断罪の天使

甲池 幸

第1話

 首にサイコロの入れ墨をした若い男が死んだらしい、と聞いてジェイコブは裏道を現場に向かって走っていた。すれ違いざま、天使が頭から股までぱっくり縦に裂いてしまったらしい、と誰かがひそひそと呟く。ジェイコブはぐ、と奥歯を噛んだ。

 天使は、あらゆる悪行を監視し、二度の悪行を犯した人間を無差別に、見つけた順に殺していく、世界を正しく保つための殺人兵器だった。生み出したのは悪を憎んだ科学者で、神様などとは程遠い人だったのだけれど、その無差別な断罪を見た誰かが、きっと神様の使いだろうと、聖書に出てくる天の使いを模して、天使と名付けた。

 ジェイコブは聖書など読んだことがないので、由来は知らない。そもそも、天使が天の使いと書くことすら、彼は知らなかった。読み書きを学ぶだけの余裕は彼には無かったし、本来それを与えてくれるはずの両親は、彼を産んですぐに食べ物を盗んだ罪で天使に引き裂かれて死んだ。

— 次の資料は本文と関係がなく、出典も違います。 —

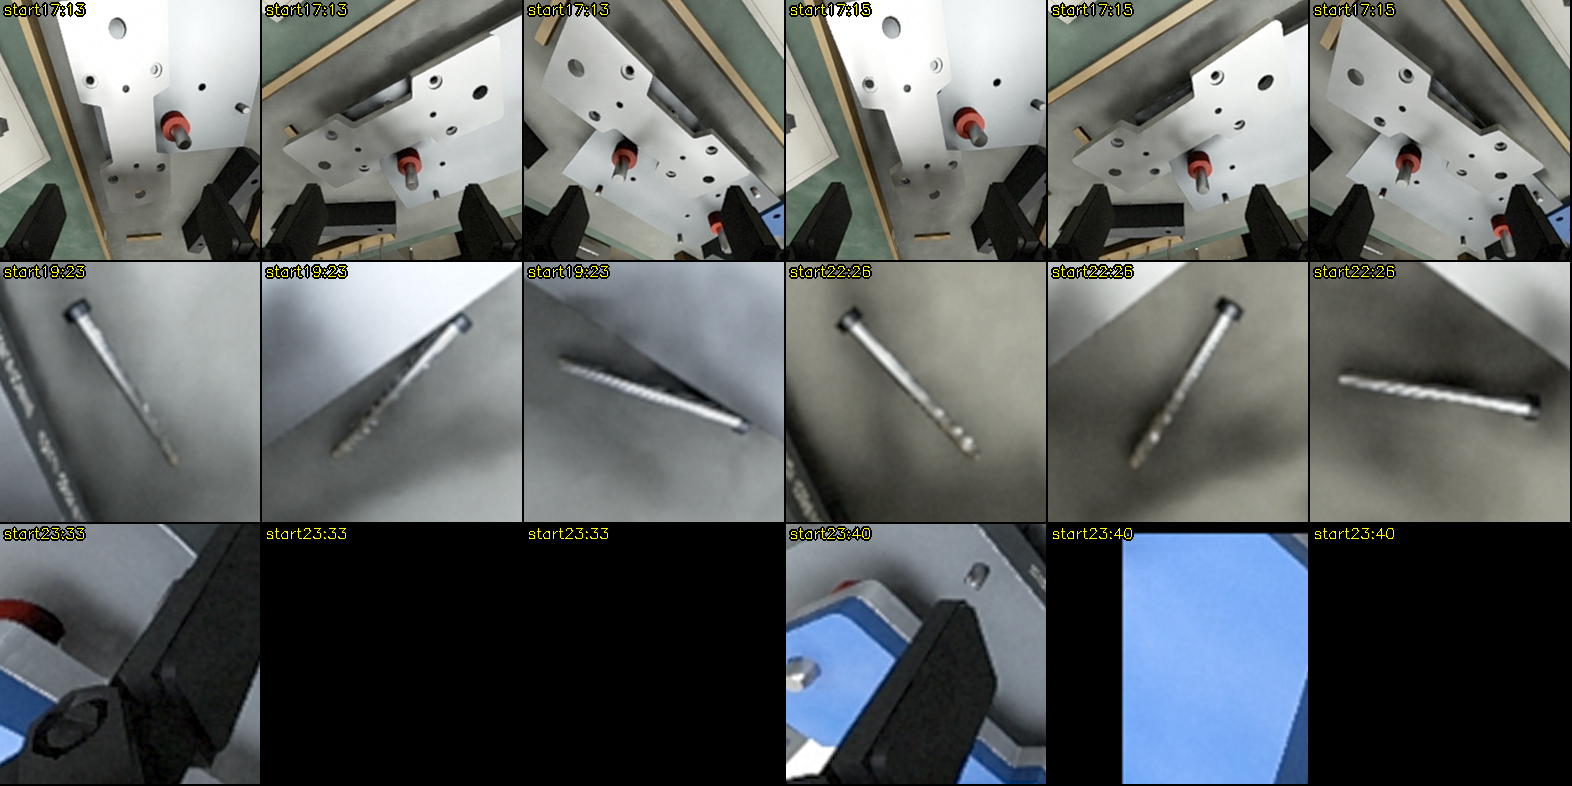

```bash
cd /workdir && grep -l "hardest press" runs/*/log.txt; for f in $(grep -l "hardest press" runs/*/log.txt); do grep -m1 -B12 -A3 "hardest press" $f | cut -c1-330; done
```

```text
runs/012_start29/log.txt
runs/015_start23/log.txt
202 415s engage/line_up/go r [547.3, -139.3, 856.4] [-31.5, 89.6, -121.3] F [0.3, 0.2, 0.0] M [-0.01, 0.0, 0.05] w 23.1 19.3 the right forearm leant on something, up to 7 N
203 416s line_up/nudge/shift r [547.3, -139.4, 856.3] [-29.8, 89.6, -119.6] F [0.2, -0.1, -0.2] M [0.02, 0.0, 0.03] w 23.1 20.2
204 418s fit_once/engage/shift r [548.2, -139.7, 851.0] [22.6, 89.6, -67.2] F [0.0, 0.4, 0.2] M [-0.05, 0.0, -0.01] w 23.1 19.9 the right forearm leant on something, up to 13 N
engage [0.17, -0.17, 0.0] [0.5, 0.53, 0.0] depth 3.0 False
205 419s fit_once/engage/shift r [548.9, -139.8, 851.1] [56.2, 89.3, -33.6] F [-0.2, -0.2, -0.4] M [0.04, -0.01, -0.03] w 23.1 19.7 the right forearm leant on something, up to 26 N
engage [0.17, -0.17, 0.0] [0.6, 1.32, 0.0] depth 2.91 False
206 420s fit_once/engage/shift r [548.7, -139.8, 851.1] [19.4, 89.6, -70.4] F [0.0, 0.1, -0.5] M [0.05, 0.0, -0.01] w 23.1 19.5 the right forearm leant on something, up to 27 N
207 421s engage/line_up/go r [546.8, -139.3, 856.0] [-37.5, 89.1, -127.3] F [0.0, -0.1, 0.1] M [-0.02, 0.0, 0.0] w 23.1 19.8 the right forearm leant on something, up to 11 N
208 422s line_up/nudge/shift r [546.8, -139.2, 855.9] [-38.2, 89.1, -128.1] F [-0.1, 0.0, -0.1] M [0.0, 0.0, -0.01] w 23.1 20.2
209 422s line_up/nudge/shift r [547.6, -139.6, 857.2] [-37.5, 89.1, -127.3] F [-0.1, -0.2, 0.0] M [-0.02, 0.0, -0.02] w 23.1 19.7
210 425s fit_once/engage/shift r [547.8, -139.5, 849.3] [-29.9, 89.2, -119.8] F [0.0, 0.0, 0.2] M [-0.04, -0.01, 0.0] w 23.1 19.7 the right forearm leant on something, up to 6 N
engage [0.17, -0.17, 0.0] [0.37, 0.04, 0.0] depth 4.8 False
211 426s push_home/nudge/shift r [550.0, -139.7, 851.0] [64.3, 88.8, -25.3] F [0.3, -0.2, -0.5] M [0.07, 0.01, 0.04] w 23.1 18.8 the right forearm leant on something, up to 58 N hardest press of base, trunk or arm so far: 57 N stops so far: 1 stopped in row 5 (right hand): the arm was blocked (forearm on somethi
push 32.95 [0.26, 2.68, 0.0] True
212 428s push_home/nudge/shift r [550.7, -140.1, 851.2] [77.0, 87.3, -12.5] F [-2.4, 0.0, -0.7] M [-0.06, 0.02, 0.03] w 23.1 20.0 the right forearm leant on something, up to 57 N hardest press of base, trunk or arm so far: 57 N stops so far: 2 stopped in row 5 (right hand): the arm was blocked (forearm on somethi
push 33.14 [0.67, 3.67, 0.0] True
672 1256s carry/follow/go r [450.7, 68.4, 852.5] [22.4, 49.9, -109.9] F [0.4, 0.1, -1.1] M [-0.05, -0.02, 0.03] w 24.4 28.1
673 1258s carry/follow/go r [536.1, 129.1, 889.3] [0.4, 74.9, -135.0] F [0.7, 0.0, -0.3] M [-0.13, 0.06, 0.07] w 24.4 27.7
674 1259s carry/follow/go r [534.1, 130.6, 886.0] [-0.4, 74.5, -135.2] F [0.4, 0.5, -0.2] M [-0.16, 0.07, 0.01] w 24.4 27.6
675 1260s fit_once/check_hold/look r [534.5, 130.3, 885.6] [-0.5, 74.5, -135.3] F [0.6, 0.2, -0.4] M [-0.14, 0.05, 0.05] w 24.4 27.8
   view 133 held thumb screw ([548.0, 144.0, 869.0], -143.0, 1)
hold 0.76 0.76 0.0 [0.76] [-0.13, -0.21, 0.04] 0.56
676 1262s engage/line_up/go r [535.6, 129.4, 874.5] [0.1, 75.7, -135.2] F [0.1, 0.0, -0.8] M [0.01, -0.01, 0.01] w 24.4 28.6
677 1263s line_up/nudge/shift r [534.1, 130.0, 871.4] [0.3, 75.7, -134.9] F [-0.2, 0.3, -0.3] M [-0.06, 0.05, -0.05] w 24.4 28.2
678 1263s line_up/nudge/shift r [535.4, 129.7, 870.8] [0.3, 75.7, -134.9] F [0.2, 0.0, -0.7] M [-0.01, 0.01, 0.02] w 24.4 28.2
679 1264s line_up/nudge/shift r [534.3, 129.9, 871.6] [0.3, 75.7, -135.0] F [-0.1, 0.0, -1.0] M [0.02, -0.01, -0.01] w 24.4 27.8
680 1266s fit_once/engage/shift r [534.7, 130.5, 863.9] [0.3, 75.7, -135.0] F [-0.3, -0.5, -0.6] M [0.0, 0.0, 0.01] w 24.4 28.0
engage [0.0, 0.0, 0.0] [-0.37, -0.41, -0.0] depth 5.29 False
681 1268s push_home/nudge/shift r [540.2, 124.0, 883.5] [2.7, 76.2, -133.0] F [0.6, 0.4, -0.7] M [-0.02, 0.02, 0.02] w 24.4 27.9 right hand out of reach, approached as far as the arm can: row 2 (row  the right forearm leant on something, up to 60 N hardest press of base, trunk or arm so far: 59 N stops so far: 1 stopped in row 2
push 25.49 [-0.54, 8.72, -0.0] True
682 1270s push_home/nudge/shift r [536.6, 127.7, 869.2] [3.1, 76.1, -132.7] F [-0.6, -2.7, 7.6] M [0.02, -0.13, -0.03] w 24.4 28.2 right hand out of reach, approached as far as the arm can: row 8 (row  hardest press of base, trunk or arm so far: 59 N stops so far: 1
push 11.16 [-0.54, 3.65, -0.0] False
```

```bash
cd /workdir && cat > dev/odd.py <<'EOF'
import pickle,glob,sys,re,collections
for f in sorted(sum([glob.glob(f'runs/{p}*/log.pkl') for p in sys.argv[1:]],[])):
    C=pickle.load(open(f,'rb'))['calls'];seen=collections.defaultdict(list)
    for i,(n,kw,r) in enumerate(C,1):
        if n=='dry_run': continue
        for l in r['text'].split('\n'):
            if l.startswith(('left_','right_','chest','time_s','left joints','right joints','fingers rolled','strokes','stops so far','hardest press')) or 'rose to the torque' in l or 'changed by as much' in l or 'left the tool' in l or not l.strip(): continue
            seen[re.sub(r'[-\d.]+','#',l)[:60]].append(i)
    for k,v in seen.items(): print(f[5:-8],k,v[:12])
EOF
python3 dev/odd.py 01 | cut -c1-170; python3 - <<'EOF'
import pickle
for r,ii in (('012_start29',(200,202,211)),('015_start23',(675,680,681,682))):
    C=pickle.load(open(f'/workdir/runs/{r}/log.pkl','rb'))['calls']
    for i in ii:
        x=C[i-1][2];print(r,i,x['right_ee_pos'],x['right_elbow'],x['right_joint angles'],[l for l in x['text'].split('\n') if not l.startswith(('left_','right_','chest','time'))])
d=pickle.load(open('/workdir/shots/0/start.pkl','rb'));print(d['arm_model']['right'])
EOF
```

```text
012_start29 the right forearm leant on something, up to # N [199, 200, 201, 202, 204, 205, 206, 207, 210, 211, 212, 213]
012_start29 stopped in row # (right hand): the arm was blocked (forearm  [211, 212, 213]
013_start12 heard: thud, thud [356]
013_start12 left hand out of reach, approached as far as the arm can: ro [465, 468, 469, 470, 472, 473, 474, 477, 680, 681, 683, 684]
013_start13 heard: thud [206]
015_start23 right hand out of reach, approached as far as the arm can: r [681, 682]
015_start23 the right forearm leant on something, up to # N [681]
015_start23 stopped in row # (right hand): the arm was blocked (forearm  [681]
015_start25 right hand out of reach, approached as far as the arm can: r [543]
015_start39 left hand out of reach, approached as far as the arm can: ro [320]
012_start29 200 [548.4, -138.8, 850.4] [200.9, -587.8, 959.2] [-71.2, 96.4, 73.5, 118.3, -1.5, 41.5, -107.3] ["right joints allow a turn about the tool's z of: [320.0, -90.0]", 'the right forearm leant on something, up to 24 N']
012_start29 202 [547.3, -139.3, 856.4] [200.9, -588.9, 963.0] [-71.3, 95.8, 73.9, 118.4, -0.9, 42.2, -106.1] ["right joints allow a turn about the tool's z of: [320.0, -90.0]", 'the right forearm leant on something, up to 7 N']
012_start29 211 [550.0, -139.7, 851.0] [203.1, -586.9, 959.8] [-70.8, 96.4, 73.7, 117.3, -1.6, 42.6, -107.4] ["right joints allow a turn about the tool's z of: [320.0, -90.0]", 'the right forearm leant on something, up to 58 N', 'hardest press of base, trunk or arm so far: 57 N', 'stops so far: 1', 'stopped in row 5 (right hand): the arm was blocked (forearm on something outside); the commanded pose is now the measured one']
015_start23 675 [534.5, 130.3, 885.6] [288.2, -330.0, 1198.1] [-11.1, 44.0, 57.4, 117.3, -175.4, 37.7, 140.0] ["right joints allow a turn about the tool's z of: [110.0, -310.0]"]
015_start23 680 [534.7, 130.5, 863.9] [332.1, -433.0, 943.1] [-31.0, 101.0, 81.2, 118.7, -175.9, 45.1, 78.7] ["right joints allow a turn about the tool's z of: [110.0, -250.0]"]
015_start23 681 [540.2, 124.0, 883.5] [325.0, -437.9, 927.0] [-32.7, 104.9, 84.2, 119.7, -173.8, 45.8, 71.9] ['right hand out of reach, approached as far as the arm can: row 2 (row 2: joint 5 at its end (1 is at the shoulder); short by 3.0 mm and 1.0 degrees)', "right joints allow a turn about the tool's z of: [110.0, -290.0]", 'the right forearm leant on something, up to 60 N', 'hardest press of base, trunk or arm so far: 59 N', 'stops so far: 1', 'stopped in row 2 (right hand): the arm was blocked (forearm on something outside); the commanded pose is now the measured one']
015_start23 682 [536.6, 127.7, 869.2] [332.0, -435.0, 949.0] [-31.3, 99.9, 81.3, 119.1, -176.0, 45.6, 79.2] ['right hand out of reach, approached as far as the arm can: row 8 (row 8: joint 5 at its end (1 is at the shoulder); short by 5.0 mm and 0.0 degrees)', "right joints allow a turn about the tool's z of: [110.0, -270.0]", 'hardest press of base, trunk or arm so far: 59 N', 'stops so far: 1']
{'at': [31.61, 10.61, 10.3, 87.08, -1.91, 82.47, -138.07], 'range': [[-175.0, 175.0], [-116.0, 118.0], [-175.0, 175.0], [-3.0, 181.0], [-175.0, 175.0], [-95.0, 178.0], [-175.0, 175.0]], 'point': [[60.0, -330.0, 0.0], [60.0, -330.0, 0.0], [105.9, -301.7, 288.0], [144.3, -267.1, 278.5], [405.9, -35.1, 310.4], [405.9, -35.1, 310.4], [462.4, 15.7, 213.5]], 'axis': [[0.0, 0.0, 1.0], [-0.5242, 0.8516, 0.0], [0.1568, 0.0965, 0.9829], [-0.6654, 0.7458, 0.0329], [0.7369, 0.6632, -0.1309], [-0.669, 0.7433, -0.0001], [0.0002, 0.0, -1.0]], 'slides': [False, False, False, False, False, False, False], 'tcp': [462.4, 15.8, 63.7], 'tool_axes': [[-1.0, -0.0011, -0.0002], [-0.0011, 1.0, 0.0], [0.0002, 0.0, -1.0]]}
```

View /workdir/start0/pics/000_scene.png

 ジェイコブが知っているのは、天使は殺人兵器だという事と、世界はとても正しく回っていることだけだ。

「ルーイー!」

 叫びながら、ジェイコブは兄と慕う男の傍に駆け寄る。首元のサイコロの入れ墨は十五の時に入れたのだと、自慢げに話していた。めちゃくちゃ痛ぇから、お前には多分無理だな、と頭を撫でながら笑われた。その、子供扱いが嫌いで、でも大事にされているのだと分かっていたからルーイーの事は大好きだった。大好きだったのだ。

「ルーイー」

 無残に半分に裂かれた死体を抱きしめる。傍にはぐるりと彼を囲む野次馬と、真っ赤な血にまみれた天使が居た。人そっくりに作られた天使はルーイーを断罪した剣を持ったまま、無感情にジェイコブを見下ろす。その、綺麗な翡翠の瞳が憎かった。人を殺しておいて、まるで間違っているところなんてひとつもないと、綺麗な瞳を歪めることもしない、その傲慢さが憎かった。

「おまえなんか……」

 翡翠の瞳を睨みつける。後半は言葉に出来なかった。誰かを詰る言葉も立派な悪で、悪人の死体を抱きかかえるのも立派な悪だ。ジェイコブが今、彼女を詰れば、彼女はルーイーを殺したその正義の剣でジェイコブの事も引き裂くだろう。それはダメだった。それだけはダメだった。

 だって、今死んだら、一体誰が、ジェイコブを生かすために食べ物を一人で盗み続けたルーイーの優しさに報いてくれる? 一体誰が、ルーイーのことを、遠い未来まで覚えていてくれる?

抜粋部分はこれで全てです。